René Girard (Wikicommons)

Professor Girard has made what he takes to be an authentic anthropological discovery…, to wit: that human desire is triangular and mimetic. It is mimetic in that it is to do with imitation; it is triangular in that the transaction is three-cornered: the source (model) which stimulates the desire, the respondent (disciple) in whom the desire is implanted, and the thing (object) then desired.

Girard came to his understanding of mimetic desire by studying literary texts and looking for structural similarities across genres, cultures, and time periods. What he found was that the greater the writer, and the greater the novel, the closer the characters hew to this triangular transaction.

(In fact, Girard has said that his own conversion to Christianity came as a result of reading great fiction. He came to understand that both the characters in the novel, and the novelist, go through a conversion during the story. And that conversion, Girard says, started with Augustine’s Confessions.)
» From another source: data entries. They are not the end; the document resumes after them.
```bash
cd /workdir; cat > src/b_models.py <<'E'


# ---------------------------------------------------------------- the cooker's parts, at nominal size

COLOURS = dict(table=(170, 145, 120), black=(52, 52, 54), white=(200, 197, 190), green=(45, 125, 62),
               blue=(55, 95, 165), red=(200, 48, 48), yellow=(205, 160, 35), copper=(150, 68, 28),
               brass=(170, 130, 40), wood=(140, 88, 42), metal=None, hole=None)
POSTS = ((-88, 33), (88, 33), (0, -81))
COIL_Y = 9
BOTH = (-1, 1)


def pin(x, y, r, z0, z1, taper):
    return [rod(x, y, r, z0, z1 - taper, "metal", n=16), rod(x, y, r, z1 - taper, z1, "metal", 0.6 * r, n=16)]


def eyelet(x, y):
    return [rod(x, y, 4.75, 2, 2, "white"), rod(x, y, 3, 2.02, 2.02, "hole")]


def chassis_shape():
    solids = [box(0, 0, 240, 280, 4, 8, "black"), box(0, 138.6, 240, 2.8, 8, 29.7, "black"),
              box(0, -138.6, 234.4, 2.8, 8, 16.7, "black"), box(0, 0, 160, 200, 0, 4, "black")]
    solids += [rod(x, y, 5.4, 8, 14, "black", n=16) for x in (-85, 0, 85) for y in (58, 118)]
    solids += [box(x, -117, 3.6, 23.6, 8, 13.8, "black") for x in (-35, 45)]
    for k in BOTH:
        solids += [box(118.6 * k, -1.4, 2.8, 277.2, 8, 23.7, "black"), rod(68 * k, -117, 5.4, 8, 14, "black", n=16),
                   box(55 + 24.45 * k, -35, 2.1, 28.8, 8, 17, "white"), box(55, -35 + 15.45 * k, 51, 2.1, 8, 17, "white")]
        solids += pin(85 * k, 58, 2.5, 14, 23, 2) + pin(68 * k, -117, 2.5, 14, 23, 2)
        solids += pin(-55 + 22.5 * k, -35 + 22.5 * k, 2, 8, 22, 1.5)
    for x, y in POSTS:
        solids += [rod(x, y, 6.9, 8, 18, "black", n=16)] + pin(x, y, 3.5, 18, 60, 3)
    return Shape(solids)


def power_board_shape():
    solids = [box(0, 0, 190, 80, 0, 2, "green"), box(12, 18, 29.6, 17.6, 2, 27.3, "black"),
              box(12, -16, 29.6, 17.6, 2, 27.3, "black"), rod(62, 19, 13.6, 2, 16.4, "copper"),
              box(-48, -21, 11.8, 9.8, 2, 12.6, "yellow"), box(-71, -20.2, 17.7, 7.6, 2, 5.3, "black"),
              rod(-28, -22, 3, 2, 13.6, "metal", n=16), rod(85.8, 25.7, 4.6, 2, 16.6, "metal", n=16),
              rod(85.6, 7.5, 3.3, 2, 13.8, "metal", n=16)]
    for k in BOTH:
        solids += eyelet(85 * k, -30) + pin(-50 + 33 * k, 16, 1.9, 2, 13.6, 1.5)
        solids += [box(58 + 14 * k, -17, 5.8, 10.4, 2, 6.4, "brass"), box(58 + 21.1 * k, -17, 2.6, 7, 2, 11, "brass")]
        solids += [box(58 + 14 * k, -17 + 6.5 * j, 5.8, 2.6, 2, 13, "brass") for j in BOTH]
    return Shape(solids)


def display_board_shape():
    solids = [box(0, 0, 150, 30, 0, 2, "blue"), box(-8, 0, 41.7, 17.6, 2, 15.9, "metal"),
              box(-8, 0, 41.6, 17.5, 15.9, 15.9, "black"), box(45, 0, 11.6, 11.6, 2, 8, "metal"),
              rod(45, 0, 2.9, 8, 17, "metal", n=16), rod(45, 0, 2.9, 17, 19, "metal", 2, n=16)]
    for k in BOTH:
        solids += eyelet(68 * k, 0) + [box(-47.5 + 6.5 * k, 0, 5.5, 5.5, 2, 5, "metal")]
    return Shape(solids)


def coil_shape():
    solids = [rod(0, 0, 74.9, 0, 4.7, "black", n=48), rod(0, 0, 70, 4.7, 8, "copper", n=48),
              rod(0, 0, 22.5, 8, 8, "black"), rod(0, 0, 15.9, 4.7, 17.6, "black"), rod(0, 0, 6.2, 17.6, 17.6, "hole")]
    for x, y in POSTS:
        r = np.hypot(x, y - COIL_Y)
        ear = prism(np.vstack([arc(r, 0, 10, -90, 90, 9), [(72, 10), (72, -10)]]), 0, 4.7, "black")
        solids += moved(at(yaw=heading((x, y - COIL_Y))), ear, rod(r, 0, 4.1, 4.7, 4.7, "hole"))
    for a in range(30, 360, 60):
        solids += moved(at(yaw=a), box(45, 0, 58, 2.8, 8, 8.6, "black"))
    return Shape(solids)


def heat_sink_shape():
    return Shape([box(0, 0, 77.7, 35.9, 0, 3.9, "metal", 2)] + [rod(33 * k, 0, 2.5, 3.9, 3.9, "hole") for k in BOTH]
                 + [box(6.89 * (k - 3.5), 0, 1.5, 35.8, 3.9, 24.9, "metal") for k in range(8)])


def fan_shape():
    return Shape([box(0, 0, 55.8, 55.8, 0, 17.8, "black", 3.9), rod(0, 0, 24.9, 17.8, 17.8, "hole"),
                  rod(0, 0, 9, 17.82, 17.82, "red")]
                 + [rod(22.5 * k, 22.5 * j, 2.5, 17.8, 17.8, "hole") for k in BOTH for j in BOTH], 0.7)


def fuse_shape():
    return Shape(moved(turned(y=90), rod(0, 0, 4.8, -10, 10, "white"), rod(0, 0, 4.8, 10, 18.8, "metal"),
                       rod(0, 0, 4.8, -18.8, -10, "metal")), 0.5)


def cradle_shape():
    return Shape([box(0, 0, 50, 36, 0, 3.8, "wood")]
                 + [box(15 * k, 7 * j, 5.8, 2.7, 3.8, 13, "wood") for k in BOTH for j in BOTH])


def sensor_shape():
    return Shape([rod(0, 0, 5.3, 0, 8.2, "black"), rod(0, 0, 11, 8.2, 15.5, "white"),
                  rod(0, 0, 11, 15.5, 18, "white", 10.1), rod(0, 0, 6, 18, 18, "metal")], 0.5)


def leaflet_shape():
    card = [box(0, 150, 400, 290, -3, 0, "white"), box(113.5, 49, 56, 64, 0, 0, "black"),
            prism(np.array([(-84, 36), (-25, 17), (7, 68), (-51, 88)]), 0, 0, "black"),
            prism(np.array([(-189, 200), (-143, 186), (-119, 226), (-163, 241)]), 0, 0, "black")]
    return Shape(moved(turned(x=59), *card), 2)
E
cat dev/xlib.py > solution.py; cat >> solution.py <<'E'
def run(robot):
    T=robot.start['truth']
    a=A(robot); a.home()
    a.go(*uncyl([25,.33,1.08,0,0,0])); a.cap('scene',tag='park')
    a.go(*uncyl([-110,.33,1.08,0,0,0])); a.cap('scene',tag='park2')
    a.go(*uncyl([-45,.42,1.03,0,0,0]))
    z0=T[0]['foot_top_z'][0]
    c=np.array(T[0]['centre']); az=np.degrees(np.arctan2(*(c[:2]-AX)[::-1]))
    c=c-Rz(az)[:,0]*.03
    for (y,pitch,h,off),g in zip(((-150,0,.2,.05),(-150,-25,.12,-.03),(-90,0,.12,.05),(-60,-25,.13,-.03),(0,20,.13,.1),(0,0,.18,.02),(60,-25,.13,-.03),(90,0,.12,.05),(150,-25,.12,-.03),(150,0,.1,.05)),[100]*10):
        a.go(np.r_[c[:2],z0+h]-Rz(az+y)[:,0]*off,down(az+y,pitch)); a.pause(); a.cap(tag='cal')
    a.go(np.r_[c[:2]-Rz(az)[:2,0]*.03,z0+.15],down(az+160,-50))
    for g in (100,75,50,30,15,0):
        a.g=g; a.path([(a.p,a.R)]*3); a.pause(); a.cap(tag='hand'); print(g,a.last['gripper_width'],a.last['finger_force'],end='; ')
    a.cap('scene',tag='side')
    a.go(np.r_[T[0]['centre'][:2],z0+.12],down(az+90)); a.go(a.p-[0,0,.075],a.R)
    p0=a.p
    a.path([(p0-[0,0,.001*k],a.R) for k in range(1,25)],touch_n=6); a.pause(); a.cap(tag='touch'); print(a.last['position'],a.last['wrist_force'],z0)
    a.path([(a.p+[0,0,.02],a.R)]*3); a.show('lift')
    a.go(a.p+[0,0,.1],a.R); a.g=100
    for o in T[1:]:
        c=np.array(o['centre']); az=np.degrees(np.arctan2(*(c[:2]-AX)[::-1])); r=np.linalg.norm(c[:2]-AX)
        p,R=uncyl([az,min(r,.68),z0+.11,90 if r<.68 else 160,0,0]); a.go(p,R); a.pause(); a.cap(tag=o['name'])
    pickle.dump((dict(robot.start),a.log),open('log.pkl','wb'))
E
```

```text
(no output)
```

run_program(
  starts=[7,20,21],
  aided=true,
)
Mimetic desire is this: Human beings want what they see that other human beings have. This is not bad; it is a deep, anthropological truth, rooted in our evolutionary history. But it does lead to Girard’s second great hypothesis: Because human beings want what they see that others have (aka, mimetic desire), that leads to violence. Exhibit A: Cain and Abel.

As human society grew, desire of what the other had grew and snowballed, rivalries developed, and violence increased. Societies needed a release valve to let off the pressure of increasing rivalry and violence, and so the scapegoat mechanism was developed: an innocent, sacred victim is chosen, everyone’s sin is piled on that victim, and that victim is sacrificed, thus relieving the pressure of violence.

According to Girard, this is the foundation of all archaic religion. In Alison’s words,

That is to say, an act of collective fratricide against a victim is foundational to all human cultures, with its being absolutely vital for the cultures so founded that they believe in the culpability of the rejected one (or group), and continue to bolster up this belief by forging prohibitions, myths and rituals.

What the death of Jesus does is reverse this process. The subversion of scapegoating begins in the Hebrew scriptures and finally culminates with Christ’s death, which Girard intriguingly calls a “non-sacrificial atonement.” Here’s Girard, in his own words:

What I have called “bad sacrifice” is the kind of sacrificial religion that prevailed before Christ. It originates because mimetic rivalry threatens the very survival of a community. But through a spontaneous process that also involves mimesis, the community unites against a victim in an act of spontaneous killing. This act unites rivals and restores peace and leaves a powerful impression that results in the establishment of sacrificial religion.

But in this kind of religion, the community is regarded as innocent and the victim is guilty. Even after the victim has been “deified,” he is still a criminal in the eyes of the community (note the criminal nature of the gods in pagan mythology).

But something happens that begins in the Old Testament. There are many stories that reverse this scapegoat process. In the story of Cain and Abel, the story of Joseph, the book of Job, and many of the psalms, the persecuting community is pictured as guilty and the victim is innocent. But Christ, the son of God, is the ultimate “scapegoat”—precisely because he is the son of God, and since he is innocent, he exposes all the myths of scapegoating and shows that the victims were innocent and the communities guilty.

In Christ, God becomes the one who is rejected and expelled. That is, the scapegoat is not one us us who is sacrificed to appease an angry deity. Instead, the deity himself enters our society, becomes the scapegoat, and thereby eliminates the need for any future scapegoats or sacrifices. In an excellent article, James Alison sums up the Girardian understanding of the atonement thusly:

Christianity is a priestly religion which understands that it is God’s overcoming of our violence by substituting himself for the victim of our typical sacrifices that opens up our being able to enjoy the fullness of creation as if death were not.

Sounds pretty good to me. How about you?